Support for the American Welfare State PDF Author: Fay Lomax Cook
Publisher: Columbia University Press
ISBN: 0231076193
Category : Public opinion
Languages : en
Pages : 344

Book Description
This edition reveals the results of a survey of attitudes of both the public and members of the U.S. House of Representatives about Social Security, Supplemental Security Income, Medicare, Medicaid, Aid to Families with Dependent Children, Food Stamps, and Unemployment Compensation.
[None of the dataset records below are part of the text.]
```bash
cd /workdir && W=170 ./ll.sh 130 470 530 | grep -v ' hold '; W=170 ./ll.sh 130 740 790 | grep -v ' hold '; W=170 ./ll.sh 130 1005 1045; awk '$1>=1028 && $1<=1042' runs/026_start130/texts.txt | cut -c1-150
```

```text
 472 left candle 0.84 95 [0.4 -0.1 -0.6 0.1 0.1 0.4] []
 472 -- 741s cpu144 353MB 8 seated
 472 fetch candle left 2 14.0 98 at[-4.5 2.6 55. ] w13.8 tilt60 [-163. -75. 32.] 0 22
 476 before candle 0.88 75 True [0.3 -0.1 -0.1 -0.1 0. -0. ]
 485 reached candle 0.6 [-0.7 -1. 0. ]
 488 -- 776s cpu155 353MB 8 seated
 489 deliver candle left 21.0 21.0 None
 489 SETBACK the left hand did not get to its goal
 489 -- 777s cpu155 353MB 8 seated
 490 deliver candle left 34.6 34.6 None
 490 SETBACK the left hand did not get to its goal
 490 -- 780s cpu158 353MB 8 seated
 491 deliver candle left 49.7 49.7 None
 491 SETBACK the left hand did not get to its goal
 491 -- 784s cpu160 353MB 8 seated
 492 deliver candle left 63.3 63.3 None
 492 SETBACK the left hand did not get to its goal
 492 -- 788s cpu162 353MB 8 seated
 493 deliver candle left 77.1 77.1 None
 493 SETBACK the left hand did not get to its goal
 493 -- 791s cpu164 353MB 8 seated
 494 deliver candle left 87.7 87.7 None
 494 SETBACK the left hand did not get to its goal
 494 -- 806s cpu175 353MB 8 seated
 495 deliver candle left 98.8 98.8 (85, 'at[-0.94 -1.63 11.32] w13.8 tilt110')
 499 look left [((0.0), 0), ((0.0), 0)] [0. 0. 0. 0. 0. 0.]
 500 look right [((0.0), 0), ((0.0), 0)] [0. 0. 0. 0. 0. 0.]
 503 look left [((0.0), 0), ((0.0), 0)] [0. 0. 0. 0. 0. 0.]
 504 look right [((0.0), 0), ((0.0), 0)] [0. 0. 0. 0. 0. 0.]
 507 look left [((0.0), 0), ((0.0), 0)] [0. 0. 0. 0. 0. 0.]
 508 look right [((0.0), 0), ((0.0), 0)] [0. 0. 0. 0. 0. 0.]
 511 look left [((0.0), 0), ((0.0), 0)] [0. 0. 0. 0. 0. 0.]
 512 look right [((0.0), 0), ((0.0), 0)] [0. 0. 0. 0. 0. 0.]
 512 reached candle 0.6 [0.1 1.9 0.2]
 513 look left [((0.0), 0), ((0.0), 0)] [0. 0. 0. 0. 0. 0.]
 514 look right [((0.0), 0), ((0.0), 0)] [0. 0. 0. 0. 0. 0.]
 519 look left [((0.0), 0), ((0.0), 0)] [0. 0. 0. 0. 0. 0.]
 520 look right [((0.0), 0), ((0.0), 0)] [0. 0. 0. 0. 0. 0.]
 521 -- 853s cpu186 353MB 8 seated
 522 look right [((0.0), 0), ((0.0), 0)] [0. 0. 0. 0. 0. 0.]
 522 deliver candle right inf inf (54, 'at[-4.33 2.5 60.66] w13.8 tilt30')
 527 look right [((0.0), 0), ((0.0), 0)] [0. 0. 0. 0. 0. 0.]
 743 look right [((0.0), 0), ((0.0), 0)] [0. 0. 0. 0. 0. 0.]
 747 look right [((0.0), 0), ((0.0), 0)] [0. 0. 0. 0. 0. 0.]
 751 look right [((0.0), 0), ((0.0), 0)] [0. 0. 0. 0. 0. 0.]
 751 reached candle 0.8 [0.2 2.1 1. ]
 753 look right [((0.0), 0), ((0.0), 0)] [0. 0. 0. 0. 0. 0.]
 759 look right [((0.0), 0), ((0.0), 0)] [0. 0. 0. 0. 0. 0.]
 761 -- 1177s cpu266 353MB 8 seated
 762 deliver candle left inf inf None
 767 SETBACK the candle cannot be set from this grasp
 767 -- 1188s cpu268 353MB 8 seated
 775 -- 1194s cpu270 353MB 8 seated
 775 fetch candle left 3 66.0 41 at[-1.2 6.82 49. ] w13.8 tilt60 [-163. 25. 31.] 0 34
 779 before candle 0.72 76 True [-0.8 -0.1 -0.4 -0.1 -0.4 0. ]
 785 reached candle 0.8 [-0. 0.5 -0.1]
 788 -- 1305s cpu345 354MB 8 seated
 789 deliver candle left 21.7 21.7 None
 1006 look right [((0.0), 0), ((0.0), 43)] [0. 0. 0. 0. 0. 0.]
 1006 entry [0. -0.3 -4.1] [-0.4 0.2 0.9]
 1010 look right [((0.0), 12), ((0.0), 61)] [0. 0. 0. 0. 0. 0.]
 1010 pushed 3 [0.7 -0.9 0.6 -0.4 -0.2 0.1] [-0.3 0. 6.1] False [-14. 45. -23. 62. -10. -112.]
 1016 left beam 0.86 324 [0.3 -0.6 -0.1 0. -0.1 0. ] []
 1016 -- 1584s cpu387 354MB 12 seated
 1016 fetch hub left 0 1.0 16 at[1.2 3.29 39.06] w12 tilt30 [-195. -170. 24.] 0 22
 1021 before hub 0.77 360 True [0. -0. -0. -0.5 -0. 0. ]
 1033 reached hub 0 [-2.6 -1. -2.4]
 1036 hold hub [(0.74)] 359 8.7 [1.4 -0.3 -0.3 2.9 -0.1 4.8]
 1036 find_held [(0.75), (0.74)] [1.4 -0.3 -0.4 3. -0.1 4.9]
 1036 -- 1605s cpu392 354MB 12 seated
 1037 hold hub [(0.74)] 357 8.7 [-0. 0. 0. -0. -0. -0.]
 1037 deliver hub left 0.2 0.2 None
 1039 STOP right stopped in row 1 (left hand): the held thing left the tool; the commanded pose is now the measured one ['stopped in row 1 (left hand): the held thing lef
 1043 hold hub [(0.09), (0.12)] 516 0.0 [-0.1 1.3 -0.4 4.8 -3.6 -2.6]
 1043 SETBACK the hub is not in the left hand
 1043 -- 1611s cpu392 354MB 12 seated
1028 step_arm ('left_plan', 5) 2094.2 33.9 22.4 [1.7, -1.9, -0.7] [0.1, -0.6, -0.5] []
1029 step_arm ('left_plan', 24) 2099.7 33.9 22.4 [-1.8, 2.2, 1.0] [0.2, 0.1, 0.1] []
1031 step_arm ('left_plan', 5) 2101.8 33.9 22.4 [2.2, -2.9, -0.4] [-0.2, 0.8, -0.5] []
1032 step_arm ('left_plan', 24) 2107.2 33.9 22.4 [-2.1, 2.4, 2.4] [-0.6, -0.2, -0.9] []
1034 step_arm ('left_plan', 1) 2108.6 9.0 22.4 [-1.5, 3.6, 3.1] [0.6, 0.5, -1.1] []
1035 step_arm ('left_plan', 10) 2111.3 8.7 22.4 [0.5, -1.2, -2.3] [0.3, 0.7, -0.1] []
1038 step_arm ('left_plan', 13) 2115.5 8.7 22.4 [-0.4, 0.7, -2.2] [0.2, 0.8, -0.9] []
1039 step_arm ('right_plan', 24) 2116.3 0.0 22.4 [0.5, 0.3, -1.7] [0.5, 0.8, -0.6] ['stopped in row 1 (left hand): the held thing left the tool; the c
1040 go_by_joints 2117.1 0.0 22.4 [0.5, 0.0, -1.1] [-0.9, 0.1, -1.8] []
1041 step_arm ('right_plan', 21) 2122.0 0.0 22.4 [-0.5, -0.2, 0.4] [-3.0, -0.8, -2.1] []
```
Support for the American Welfare State

Support for the American Welfare State PDF Author: Fay Lomax Cook
Publisher: Columbia University Press
ISBN: 0231076193
Category : Public opinion
Languages : en
Pages : 344

Book Description
This edition reveals the results of a survey of attitudes of both the public and members of the U.S. House of Representatives about Social Security, Supplemental Security Income, Medicare, Medicaid, Aid to Families with Dependent Children, Food Stamps, and Unemployment Compensation.

The Divided Welfare State

The Divided Welfare State PDF Author: Jacob S. Hacker
Publisher: Cambridge University Press
ISBN: 9780521013284
Category : Business & Economics
Languages : en
Pages : 468

Book Description
Publisher Description

The American Welfare State

The American Welfare State PDF Author: Brian J. Glenn
Publisher: Routledge
ISBN: 100046749X
Category : Political Science
Languages : en
Pages : 104

Book Description
Through a practical introduction to the policies of the American welfare state—a wide-ranging subject much discussed but seldom described—this concise volume details the four main areas of social welfare policy: housing assistance, nutrition assistance, income assistance, and medical assistance. In plain, approachable language, author Brian J. Glenn explains, for example, how Section 8 housing vouchers function, what the Supplemental Nutrition Assistance Program is, how Medicare has developed, and what Temporary Aid for Needy Families does. Especially in the era of Covid-19 and a recession, there is a need for citizens and students to understand the American social safety net. The American Welfare State is written in a manner that allows a complete novice to understand these programs in a brisk and comprehensive fashion that is both short enough to read over a couple of nights in a course and yet detailed enough for the programs to be understood at quite a nuanced level. In this thoroughly updated second edition, author Brian J. Glenn outlines the ways in which social welfare programs differ, sometimes dramatically, from locality to locality. To help students understand how these policies function, Glenn looks at the support households receive in five cities: Boston, Houston, Kansas City, Los Angeles, and New Orleans. This approach provides not only a geographic spread but also an examination of the variability of support, giving the reader a feel for the range of funding levels and also the variety of ways programs can be implemented. In short, this book is a fully updated and handy teaching and learning tool that fills a huge gap in the literature on a subject that many want to teach but often lack the resources to do.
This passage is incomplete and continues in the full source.